In the event, he relaxed, talked to them all, allowed the 'Herald' to have two photographers in - one to film the dog and the other to get a shot of the first one all gowned and masked as he worked. The coverage was wonderful and did indeed go world-wide despite the fact that the dog was found to be nerve deaf and couldn't be helped by the operation. Since that memorable day the bionic ear has helped thousands of people world-wide and Graeme Clark has been widely recognised as the great and humble man he is - it was a pleasure working with him.

On a much lighter note, we had a visit from a kangaroo one morning.The 'roo came with Shirley Straughan, who, at that time, was compering a children's show on TV, and Shirley and the cameraman had gone ahead to the Children's Ward and were having a cup of tea when I arrived with the 'roo. I asked if kangaroos drank tea and he said they did but not in public as he had to take his head off. I sent him along to a room at the end of the corridor to join his mates and wondered at the sudden burst of sound from that area. Roo had mistaken the directions and had burst into a room where a group of doctors were discussing some most serious topic only to be interrupted by the appearance of a large marsupial seeking a cuppa!
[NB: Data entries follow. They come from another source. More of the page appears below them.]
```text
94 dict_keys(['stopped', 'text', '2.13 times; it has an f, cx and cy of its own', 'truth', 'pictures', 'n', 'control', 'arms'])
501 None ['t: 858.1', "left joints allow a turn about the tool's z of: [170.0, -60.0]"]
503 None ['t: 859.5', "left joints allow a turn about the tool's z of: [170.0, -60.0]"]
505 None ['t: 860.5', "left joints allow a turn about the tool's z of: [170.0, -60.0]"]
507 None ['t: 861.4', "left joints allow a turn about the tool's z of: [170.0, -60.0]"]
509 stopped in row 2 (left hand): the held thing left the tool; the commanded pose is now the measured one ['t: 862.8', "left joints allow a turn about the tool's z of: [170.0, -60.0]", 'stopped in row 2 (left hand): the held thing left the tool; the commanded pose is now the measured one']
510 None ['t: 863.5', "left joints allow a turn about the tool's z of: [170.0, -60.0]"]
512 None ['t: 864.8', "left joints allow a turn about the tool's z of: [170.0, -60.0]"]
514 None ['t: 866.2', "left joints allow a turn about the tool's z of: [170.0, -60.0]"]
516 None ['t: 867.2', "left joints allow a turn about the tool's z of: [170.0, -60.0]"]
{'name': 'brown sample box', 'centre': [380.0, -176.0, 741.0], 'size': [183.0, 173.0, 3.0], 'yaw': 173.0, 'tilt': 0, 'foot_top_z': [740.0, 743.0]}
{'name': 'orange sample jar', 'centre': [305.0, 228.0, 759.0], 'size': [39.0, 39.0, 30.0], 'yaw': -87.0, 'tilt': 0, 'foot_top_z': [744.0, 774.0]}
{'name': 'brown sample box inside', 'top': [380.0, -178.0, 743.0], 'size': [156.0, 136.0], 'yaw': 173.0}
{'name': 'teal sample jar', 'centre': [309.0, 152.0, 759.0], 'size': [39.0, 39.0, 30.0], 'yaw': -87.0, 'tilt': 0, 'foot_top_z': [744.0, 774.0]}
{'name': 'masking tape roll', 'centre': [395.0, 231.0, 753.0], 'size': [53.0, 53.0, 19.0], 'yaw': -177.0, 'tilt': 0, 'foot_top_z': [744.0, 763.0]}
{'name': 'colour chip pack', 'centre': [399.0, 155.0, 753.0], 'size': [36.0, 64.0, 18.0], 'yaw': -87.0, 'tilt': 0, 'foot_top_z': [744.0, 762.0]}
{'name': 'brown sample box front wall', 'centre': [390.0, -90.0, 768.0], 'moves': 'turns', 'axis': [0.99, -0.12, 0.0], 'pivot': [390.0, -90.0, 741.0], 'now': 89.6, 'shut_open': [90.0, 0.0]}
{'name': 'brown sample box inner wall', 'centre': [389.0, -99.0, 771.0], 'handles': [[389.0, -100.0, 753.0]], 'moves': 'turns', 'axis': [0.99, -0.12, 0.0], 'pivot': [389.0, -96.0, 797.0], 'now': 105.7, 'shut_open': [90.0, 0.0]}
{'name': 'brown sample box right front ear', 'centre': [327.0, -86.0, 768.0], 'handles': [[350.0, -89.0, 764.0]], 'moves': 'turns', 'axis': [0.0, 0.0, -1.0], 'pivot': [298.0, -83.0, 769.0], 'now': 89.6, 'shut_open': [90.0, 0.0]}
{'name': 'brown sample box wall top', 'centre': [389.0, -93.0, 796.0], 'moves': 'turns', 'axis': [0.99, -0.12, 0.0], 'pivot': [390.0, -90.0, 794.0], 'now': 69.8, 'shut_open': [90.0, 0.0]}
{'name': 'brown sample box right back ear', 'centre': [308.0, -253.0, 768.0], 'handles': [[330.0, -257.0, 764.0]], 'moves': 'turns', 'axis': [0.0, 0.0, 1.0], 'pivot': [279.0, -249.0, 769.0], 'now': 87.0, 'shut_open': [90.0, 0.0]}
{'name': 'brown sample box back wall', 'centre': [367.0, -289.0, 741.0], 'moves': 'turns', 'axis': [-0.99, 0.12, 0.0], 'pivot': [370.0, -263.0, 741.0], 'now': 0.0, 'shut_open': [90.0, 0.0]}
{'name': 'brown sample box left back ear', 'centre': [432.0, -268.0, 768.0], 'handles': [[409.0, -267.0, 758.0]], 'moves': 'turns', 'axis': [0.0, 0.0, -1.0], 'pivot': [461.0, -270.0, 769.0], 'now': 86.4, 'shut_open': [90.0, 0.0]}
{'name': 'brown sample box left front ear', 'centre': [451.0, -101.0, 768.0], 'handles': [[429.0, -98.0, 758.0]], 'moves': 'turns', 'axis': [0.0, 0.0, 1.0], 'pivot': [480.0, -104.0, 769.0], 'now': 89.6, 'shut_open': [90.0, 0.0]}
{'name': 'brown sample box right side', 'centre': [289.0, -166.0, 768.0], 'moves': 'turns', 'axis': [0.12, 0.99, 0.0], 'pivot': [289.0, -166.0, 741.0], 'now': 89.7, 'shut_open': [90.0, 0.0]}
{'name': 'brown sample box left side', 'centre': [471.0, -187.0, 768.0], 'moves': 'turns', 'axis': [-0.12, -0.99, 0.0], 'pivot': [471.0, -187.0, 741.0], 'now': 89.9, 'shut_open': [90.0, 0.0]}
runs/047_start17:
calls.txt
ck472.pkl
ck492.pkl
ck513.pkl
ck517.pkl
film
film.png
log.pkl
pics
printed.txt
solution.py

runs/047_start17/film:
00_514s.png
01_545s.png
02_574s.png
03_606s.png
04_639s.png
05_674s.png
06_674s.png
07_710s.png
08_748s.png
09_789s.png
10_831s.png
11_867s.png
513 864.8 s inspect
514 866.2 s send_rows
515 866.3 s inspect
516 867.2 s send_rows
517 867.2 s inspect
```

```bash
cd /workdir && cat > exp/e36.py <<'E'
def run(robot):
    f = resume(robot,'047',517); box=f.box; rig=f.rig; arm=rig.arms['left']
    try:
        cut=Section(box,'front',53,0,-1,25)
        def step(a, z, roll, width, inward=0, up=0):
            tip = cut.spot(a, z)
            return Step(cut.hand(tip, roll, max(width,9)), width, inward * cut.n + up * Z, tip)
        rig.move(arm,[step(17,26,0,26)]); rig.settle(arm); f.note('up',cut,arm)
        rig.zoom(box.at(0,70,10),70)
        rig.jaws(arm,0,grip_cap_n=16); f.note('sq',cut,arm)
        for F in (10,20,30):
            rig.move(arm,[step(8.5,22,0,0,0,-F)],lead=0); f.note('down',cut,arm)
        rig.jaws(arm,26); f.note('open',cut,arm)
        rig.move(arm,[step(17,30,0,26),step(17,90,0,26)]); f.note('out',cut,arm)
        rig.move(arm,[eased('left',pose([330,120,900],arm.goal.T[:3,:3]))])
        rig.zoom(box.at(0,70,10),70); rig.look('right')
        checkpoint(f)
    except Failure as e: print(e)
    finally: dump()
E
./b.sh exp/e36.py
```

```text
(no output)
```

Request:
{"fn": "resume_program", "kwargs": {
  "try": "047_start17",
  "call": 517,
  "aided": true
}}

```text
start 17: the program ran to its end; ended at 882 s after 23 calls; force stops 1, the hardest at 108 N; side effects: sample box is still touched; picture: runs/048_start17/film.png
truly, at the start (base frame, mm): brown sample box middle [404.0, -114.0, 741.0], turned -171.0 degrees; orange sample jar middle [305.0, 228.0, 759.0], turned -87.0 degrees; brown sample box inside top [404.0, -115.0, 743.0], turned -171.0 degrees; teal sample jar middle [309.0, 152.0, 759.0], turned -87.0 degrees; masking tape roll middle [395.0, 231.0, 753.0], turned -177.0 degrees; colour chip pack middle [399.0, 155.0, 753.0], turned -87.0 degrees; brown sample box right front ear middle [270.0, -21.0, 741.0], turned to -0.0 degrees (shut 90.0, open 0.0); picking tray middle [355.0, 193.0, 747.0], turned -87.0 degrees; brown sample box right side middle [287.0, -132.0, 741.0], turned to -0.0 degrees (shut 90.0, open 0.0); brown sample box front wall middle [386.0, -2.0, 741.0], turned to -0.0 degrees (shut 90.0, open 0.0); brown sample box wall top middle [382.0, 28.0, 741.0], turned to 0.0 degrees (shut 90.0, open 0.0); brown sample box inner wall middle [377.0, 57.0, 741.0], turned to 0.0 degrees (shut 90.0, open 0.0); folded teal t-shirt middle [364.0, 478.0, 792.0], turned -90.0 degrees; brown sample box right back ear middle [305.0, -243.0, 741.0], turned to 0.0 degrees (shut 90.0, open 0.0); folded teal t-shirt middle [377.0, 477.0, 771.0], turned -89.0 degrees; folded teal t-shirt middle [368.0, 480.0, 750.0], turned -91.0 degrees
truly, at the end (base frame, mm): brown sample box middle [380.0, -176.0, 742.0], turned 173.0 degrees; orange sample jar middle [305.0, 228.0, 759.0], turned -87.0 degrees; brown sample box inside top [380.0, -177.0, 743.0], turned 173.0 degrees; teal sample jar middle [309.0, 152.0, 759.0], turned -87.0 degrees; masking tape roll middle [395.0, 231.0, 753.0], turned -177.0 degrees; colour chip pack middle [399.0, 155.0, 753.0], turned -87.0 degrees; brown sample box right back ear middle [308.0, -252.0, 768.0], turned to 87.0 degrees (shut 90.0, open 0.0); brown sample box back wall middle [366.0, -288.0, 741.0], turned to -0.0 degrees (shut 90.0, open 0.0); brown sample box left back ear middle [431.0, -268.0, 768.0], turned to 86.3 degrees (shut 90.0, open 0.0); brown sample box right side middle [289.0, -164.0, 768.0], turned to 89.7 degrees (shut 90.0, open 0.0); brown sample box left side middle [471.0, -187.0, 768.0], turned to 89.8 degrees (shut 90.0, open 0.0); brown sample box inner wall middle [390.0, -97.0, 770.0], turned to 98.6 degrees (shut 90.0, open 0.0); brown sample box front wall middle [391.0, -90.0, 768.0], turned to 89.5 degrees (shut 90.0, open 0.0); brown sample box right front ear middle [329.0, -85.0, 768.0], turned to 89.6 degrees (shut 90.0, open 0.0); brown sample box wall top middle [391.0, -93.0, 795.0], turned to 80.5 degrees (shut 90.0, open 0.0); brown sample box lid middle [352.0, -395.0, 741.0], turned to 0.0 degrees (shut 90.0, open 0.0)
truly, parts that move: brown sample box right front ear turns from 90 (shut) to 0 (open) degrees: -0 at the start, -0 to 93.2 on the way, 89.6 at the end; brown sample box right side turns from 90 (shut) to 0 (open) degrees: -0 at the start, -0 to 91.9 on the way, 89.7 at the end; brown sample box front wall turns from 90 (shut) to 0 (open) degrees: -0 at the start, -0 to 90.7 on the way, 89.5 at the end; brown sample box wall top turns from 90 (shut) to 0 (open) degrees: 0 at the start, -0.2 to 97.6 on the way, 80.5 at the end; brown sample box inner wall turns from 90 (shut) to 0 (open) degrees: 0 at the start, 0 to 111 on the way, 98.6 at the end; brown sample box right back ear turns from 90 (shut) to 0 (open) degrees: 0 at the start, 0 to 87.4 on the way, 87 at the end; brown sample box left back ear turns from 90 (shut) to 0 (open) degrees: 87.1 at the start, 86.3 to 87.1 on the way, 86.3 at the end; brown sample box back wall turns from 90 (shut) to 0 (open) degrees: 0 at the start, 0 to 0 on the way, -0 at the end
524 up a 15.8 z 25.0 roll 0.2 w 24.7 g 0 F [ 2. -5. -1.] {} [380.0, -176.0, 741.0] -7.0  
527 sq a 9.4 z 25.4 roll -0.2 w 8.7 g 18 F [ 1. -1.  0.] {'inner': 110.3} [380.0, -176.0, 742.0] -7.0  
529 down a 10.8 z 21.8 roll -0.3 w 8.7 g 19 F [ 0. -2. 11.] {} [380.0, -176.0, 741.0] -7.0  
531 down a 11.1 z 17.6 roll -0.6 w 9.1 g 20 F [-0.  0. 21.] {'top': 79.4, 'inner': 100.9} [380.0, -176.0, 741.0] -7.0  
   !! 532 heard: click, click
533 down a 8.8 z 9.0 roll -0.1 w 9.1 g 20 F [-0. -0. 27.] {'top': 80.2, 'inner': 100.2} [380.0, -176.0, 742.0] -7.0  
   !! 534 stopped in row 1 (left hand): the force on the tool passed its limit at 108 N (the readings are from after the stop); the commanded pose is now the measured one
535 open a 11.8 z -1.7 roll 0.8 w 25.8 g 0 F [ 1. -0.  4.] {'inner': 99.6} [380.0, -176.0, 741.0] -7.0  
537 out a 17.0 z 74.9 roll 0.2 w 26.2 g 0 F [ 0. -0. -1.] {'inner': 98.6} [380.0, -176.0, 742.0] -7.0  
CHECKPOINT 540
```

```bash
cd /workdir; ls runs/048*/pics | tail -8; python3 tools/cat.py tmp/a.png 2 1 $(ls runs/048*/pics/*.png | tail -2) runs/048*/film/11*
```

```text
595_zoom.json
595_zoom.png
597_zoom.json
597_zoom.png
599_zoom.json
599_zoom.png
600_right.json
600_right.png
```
At the Eye and Ear I had developed a slide-illustrated talk on eye safety and was often asked to speak to workers in a variety of commercial and industrial situations. I used to tell a joke or two as an introduction to break the ice and this always seemed to go down well.......until one day Murphy took a hand and persuaded me to tell a lift joke to a group of lift repairmen. The story was that a fellow had been to a party in an office on the third floor of a building and, needing to use the loo, asked directions to get there. "Go along the corridor, take the second door on the left and go down one step." Somewhat confused by the drinks he had consumed he staggered into the corridor, opened the first door on the left which happened to be the lift well, dropped three floors to land in a crumpled heap and said, "Blow the second step - I'll do it here." The lift men stared at me without a solitary smile! Then it struck me - these men daily risked their lives clambering about hundreds of feet from the ground in lift wells and my joke was no joke for them.